As for the other Axes of DSM their usefulness is even more suspect. There is no real justification to give personality disorders a separate axis. It saw the light of the day to create niche for a few chosen psychiatric researchers who were big in the field in the late Seventies. But they are now gone, or have turned quite old, and the Axis’s usefulness has now fallen to just denigrating difficult and irritating patients as borderline or histrionic or sociopath, with other personality disorders almost never getting mentioned. Furthermore real clinicians don’t approach patients’ personality disorders with one set of therapeutic method and his other psychiatric problems with another. The third axis is a joke as well. Psychiatrists add one or two of them as an afterthought, without doing any physical examination. They are, in the real world, to use the vernacular, half-ass impressions about patient’s physical illnesses. The imprecision with which these diagnoses are arrived at without any clue as to how many of them should be mentioned behooves that such an approach towards physical illnesses should be abandoned by psychiatrists. Just like an orthopedician feels no compulsion to put the patient’s cardiac or dermatological illnesses on a separate axis, though he would not operate on a patient in an advanced Congestive Cardiac failure or on a psoriatic joint, I see no need for a special axis for physical illnesses for psychiatrists. If a physical illness requires major psychiatric intervention it can be as easily listed as another diagnosis alongside others ones which are outright psychiatric. The fourth and fifth axes are quantitative measures to assess the strength of the stressors and the gravity of patient’s illness respectively. But in practice they have become a cat and mouse game between psychiatrists and third party payers for only a fool will not give his patient very high scores in the beginning and then show gradual improvement to keep getting more sessions authorized. It may be worthwhile mentioning here that it is not just playing games with the last two Axes, but the entire psychiatric documentation has become a rote game. One is expected to do two, or at most three, pages long initial evaluation and then two or three line perfunctory mental status statements on subsequent visits, all done mechanically with the sole purpose of protecting oneself from potential lawsuit and giving justification to write prescriptions.

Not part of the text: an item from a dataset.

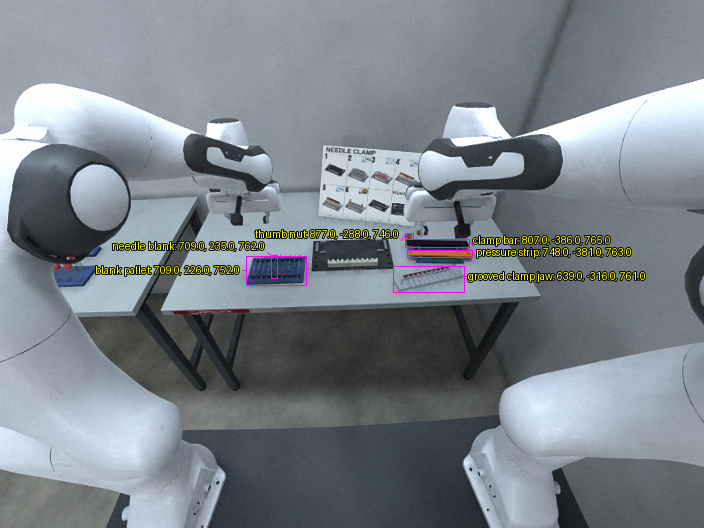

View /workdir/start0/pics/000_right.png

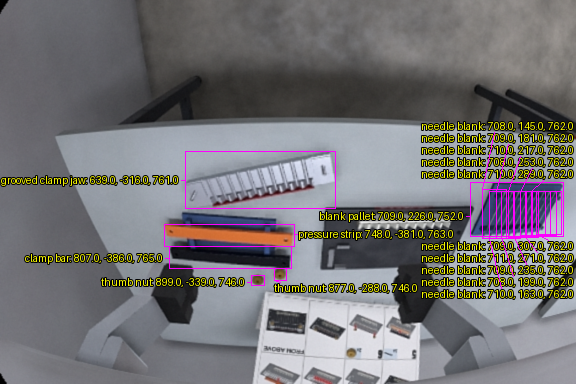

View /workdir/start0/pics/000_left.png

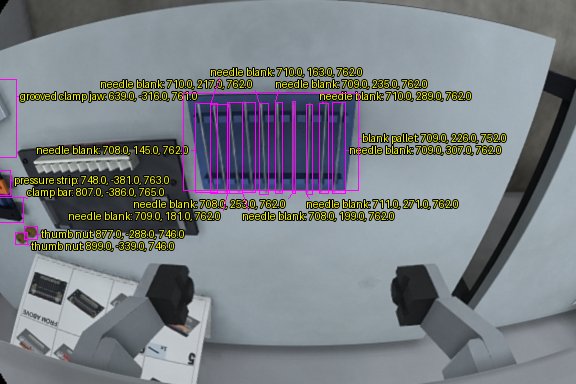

The multi-axial system makes the profession look very good and one has to concede that if it does not dazzle the outsiders it at least baffles them to wonder if our field is not more complex than any rocket science. However, the truth is that the multiaxial fanfare is a weird imposition upon the practitioners with no practical benefits.

It is time we move away from considering making correct categorical diagnoses using the DSM system as a very important aspect of psychiatry and the first step in this direction would be the doing away for good the last four axes. It will be the first blow on our pretensions that by writing those pompous multi-axial diagnoses we have written something very useful about the patient.

Reference:

1. Kupher D. Read-World field trials: Next step in DSM-5 process. Psychiatry News. Oct. 1 2010, 45: 19, 2.

2. Matarazzo, JD: Prescribed behavior therapy: Suggestions from interview research. In A.J. Bachrach,ed., Experimental Foundations of Clinical Psychology. New York :Basic Books. 1962: 471-509.